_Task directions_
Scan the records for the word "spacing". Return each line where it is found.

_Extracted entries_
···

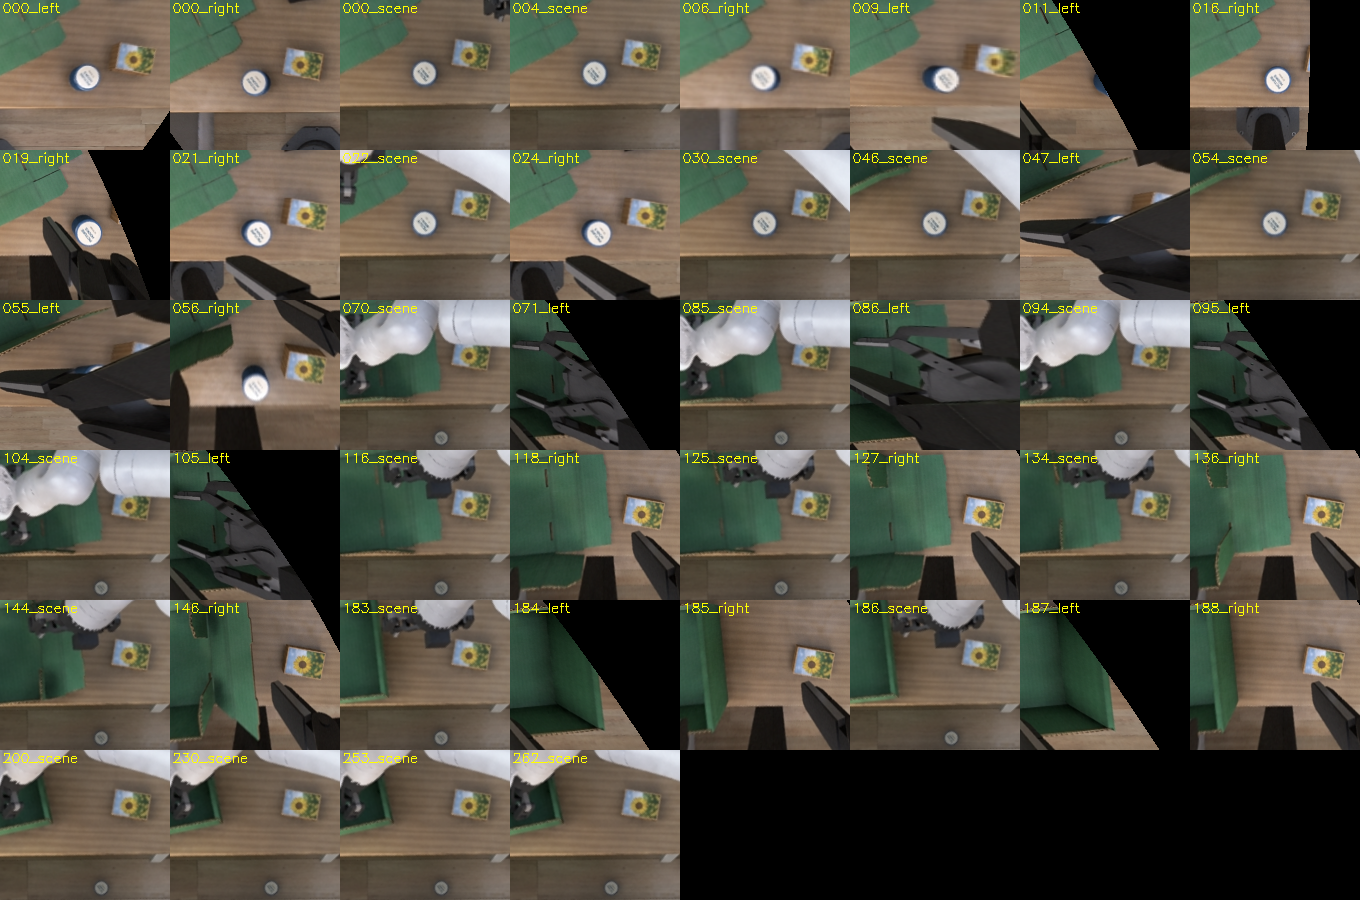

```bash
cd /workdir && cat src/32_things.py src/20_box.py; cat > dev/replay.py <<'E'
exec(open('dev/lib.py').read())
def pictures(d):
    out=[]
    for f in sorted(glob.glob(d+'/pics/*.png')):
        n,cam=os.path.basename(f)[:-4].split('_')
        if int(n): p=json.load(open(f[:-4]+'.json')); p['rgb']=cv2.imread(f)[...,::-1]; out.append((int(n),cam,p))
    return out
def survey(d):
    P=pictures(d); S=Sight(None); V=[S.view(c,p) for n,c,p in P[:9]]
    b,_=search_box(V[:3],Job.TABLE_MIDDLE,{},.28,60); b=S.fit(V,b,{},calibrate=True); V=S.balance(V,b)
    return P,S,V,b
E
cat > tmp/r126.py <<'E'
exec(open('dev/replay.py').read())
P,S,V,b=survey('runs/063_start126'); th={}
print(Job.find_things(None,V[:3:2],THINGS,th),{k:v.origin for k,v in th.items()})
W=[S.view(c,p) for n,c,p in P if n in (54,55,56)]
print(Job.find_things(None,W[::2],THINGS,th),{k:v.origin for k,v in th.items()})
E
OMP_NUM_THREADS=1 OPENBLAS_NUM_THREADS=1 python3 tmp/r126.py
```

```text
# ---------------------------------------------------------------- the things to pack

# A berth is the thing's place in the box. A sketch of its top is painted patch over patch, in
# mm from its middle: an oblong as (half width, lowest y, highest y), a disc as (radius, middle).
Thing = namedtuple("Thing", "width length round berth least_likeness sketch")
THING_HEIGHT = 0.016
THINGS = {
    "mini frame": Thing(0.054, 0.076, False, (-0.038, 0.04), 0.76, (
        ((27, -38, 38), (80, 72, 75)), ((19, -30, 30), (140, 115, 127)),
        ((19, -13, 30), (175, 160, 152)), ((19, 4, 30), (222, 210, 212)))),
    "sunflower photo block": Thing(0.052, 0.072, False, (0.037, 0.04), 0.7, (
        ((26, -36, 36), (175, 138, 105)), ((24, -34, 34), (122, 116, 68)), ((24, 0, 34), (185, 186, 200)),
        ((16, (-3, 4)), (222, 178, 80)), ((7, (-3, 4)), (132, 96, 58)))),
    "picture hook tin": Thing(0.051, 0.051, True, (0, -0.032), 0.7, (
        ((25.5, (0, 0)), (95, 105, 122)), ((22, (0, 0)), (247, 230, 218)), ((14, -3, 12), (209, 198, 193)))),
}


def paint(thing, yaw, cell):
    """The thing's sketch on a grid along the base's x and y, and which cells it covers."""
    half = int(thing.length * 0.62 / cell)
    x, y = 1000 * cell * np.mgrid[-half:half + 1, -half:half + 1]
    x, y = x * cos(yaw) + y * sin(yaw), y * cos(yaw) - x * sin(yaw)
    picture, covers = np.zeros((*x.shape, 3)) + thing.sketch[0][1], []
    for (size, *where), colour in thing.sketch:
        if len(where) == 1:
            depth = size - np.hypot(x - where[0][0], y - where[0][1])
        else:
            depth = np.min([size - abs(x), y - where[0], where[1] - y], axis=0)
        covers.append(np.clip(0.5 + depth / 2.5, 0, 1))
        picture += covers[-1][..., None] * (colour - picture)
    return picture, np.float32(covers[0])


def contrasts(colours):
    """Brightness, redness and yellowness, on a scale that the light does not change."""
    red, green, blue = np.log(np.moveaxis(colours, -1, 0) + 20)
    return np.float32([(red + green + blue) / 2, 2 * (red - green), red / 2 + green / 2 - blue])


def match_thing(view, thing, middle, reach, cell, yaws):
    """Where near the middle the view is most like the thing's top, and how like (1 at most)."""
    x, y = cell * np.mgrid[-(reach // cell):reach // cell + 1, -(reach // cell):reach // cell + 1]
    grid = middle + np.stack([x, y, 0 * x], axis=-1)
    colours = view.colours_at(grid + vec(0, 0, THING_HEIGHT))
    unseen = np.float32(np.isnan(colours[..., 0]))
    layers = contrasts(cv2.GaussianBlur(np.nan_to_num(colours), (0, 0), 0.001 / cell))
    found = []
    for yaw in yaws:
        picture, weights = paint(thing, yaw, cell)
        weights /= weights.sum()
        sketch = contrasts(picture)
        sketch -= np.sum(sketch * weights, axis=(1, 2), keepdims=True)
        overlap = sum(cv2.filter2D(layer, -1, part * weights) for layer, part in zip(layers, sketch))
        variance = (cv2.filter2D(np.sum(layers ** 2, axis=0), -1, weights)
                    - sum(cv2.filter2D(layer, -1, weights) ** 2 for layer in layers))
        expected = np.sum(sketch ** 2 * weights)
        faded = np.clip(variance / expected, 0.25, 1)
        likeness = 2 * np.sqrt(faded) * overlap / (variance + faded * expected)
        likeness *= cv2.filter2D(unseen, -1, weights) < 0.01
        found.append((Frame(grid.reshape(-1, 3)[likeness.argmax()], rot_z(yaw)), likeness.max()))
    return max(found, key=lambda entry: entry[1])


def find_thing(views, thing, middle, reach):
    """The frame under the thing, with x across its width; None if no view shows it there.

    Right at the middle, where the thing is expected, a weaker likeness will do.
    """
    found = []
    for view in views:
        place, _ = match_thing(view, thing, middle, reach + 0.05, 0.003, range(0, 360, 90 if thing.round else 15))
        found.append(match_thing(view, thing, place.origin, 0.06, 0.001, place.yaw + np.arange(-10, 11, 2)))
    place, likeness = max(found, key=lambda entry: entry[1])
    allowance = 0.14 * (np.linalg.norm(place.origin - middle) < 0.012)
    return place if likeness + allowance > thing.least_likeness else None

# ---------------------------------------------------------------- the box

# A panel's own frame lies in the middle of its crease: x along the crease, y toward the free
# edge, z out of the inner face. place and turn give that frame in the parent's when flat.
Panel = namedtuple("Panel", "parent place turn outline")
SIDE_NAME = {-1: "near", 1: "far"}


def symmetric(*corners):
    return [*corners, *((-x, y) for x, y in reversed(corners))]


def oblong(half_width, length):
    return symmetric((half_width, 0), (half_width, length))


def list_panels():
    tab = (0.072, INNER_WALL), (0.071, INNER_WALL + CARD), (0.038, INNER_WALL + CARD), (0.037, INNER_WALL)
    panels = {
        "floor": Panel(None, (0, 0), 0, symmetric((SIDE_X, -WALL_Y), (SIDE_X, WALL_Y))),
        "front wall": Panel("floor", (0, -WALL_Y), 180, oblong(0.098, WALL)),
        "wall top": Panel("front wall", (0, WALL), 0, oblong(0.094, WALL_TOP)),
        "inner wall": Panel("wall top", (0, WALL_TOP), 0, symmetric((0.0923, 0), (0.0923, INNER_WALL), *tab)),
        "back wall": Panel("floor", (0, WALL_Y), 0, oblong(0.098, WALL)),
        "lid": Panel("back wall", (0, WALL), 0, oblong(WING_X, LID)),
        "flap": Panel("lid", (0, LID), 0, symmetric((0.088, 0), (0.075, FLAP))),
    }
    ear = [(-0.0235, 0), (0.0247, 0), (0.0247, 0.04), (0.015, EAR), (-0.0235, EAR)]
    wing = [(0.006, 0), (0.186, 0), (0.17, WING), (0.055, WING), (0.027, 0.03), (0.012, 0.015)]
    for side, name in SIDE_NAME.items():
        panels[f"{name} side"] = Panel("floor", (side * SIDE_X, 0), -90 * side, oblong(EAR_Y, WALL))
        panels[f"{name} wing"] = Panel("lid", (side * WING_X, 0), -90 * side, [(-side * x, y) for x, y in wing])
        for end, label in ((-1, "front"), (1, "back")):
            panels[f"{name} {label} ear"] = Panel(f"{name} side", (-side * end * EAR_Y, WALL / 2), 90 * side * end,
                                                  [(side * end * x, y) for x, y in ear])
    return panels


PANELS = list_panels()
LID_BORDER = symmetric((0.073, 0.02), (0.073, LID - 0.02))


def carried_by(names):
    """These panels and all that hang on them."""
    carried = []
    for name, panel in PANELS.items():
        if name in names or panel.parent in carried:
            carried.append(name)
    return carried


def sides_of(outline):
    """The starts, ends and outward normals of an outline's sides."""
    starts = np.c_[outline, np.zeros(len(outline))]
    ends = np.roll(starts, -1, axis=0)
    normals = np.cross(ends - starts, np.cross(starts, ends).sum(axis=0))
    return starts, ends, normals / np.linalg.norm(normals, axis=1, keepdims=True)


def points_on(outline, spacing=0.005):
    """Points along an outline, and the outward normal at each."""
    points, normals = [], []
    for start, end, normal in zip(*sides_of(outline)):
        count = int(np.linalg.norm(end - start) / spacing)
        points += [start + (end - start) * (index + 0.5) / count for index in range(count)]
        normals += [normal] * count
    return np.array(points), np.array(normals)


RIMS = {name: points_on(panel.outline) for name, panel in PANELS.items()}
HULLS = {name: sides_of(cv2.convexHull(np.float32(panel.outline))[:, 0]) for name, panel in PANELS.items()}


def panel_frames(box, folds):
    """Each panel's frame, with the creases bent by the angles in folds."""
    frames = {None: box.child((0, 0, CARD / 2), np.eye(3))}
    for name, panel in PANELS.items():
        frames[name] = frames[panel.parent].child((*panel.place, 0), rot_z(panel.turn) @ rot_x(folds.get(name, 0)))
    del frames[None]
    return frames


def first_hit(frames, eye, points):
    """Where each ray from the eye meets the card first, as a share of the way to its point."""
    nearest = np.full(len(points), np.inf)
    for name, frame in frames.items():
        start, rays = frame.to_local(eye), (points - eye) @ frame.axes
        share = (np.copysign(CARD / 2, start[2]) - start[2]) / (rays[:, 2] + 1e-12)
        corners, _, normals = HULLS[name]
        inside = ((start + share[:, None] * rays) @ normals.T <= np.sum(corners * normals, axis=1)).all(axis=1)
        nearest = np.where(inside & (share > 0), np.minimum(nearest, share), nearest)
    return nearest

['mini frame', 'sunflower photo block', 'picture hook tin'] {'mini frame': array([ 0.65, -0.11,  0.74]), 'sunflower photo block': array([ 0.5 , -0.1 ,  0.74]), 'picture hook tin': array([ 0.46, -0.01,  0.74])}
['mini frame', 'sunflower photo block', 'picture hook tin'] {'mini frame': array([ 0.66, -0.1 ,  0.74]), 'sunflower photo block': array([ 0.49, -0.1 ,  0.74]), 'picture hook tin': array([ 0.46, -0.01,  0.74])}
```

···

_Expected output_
def points_on(outline, spacing=0.005):
        count = int(np.linalg.norm(end - start) / spacing)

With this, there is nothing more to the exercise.